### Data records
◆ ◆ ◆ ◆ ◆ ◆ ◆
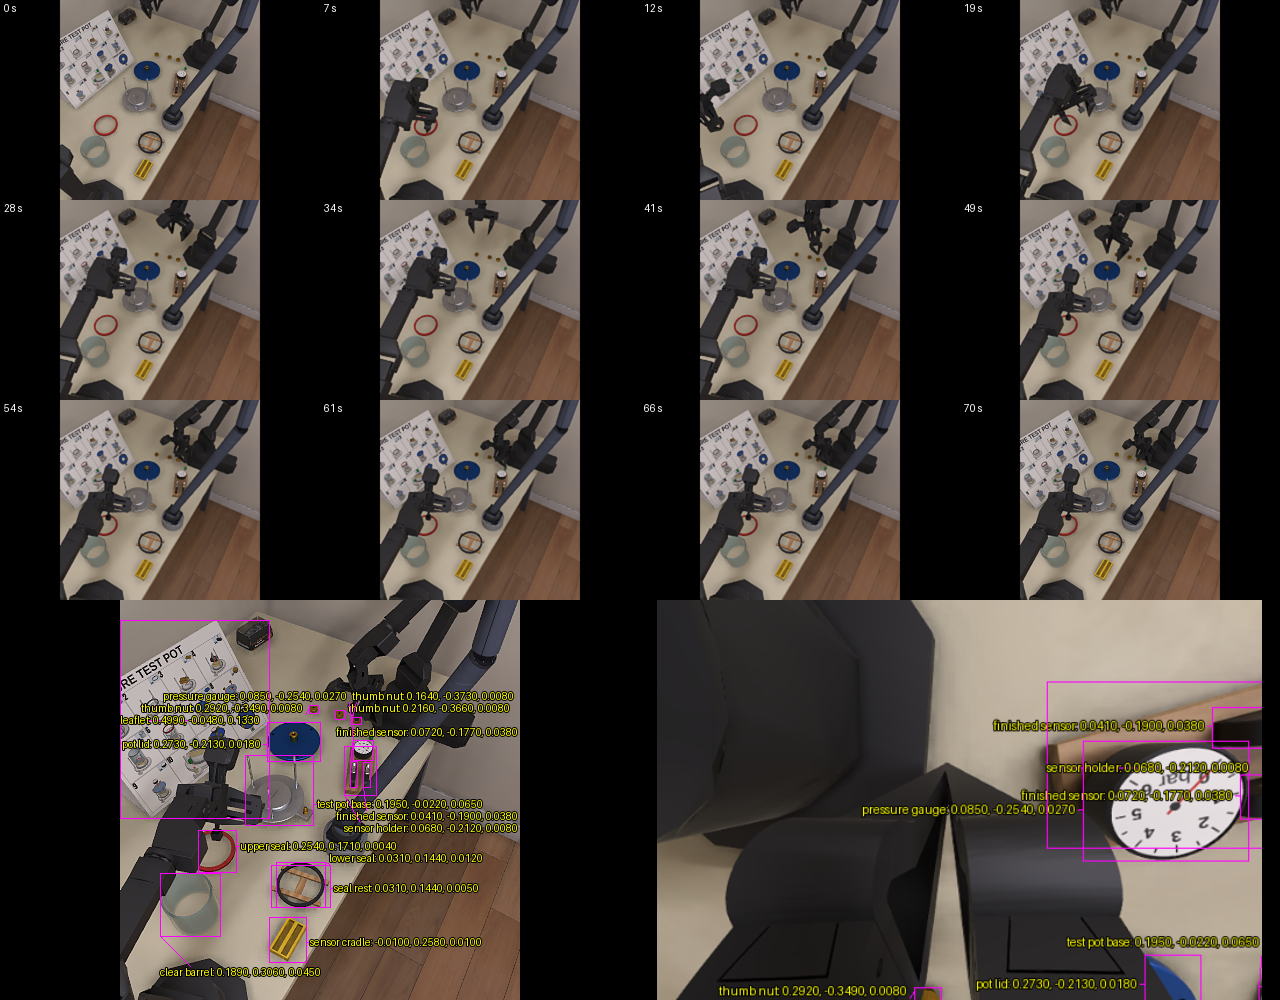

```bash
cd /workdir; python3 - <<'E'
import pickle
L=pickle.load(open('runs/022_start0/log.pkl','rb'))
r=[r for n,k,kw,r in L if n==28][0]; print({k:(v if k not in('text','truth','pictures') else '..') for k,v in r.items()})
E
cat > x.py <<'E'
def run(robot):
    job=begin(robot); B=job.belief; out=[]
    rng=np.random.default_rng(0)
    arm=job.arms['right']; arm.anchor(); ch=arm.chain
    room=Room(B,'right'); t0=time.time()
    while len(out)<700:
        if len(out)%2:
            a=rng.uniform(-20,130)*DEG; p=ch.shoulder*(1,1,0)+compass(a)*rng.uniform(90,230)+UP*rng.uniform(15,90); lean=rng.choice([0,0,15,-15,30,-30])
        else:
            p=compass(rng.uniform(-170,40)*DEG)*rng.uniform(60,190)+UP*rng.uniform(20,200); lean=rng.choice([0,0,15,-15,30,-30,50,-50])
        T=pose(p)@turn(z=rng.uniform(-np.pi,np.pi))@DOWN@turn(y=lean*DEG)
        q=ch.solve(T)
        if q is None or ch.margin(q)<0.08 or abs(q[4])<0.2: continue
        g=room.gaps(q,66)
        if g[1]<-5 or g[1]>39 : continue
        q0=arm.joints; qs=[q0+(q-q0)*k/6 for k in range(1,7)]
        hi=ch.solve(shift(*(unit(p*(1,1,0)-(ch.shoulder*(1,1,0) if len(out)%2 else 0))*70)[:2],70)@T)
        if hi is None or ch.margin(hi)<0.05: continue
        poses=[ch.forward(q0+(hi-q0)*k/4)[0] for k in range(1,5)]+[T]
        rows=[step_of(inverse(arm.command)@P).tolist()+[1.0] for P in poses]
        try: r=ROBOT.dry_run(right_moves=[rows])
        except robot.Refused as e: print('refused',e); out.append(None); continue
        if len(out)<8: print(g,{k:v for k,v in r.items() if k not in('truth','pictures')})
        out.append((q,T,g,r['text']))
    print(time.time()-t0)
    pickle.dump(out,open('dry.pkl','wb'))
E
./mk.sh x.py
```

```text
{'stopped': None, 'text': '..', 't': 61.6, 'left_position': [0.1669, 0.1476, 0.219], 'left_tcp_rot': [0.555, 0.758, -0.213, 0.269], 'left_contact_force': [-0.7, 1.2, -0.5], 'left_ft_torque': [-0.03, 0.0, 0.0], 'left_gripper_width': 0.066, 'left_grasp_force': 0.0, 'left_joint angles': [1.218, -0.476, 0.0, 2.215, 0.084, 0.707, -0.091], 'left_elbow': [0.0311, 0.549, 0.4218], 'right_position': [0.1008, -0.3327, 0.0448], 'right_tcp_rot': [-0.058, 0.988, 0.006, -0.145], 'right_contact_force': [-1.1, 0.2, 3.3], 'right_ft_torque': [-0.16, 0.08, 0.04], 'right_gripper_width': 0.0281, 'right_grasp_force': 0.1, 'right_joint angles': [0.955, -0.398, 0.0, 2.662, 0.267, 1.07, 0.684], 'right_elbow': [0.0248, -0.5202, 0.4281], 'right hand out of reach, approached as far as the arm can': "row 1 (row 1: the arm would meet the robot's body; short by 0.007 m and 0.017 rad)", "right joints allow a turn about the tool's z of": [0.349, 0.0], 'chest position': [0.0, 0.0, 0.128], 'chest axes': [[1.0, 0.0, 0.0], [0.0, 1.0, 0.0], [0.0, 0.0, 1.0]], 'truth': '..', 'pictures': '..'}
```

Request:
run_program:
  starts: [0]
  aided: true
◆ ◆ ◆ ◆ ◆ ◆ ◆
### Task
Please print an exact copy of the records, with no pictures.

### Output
```bash
cd /workdir; python3 - <<'E'
import pickle
L=pickle.load(open('runs/022_start0/log.pkl','rb'))
r=[r for n,k,kw,r in L if n==28][0]; print({k:(v if k not in('text','truth','pictures') else '..') for k,v in r.items()})
E
cat > x.py <<'E'
def run(robot):
    job=begin(robot); B=job.belief; out=[]
    rng=np.random.default_rng(0)
    arm=job.arms['right']; arm.anchor(); ch=arm.chain
    room=Room(B,'right'); t0=time.time()
    while len(out)<700:
        if len(out)%2:
            a=rng.uniform(-20,130)*DEG; p=ch.shoulder*(1,1,0)+compass(a)*rng.uniform(90,230)+UP*rng.uniform(15,90); lean=rng.choice([0,0,15,-15,30,-30])
        else:
            p=compass(rng.uniform(-170,40)*DEG)*rng.uniform(60,190)+UP*rng.uniform(20,200); lean=rng.choice([0,0,15,-15,30,-30,50,-50])
        T=pose(p)@turn(z=rng.uniform(-np.pi,np.pi))@DOWN@turn(y=lean*DEG)
        q=ch.solve(T)
        if q is None or ch.margin(q)<0.08 or abs(q[4])<0.2: continue
        g=room.gaps(q,66)
        if g[1]<-5 or g[1]>39 : continue
        q0=arm.joints; qs=[q0+(q-q0)*k/6 for k in range(1,7)]
        hi=ch.solve(shift(*(unit(p*(1,1,0)-(ch.shoulder*(1,1,0) if len(out)%2 else 0))*70)[:2],70)@T)
        if hi is None or ch.margin(hi)<0.05: continue
        poses=[ch.forward(q0+(hi-q0)*k/4)[0] for k in range(1,5)]+[T]
        rows=[step_of(inverse(arm.command)@P).tolist()+[1.0] for P in poses]
        try: r=ROBOT.dry_run(right_moves=[rows])
        except robot.Refused as e: print('refused',e); out.append(None); continue
        if len(out)<8: print(g,{k:v for k,v in r.items() if k not in('truth','pictures')})
        out.append((q,T,g,r['text']))
    print(time.time()-t0)
    pickle.dump(out,open('dry.pkl','wb'))
E
./mk.sh x.py
```

```text
{'stopped': None, 'text': '..', 't': 61.6, 'left_position': [0.1669, 0.1476, 0.219], 'left_tcp_rot': [0.555, 0.758, -0.213, 0.269], 'left_contact_force': [-0.7, 1.2, -0.5], 'left_ft_torque': [-0.03, 0.0, 0.0], 'left_gripper_width': 0.066, 'left_grasp_force': 0.0, 'left_joint angles': [1.218, -0.476, 0.0, 2.215, 0.084, 0.707, -0.091], 'left_elbow': [0.0311, 0.549, 0.4218], 'right_position': [0.1008, -0.3327, 0.0448], 'right_tcp_rot': [-0.058, 0.988, 0.006, -0.145], 'right_contact_force': [-1.1, 0.2, 3.3], 'right_ft_torque': [-0.16, 0.08, 0.04], 'right_gripper_width': 0.0281, 'right_grasp_force': 0.1, 'right_joint angles': [0.955, -0.398, 0.0, 2.662, 0.267, 1.07, 0.684], 'right_elbow': [0.0248, -0.5202, 0.4281], 'right hand out of reach, approached as far as the arm can': "row 1 (row 1: the arm would meet the robot's body; short by 0.007 m and 0.017 rad)", "right joints allow a turn about the tool's z of": [0.349, 0.0], 'chest position': [0.0, 0.0, 0.128], 'chest axes': [[1.0, 0.0, 0.0], [0.0, 1.0, 0.0], [0.0, 0.0, 1.0]], 'truth': '..', 'pictures': '..'}
```

Request:
run_program:
  starts: [0]
  aided: true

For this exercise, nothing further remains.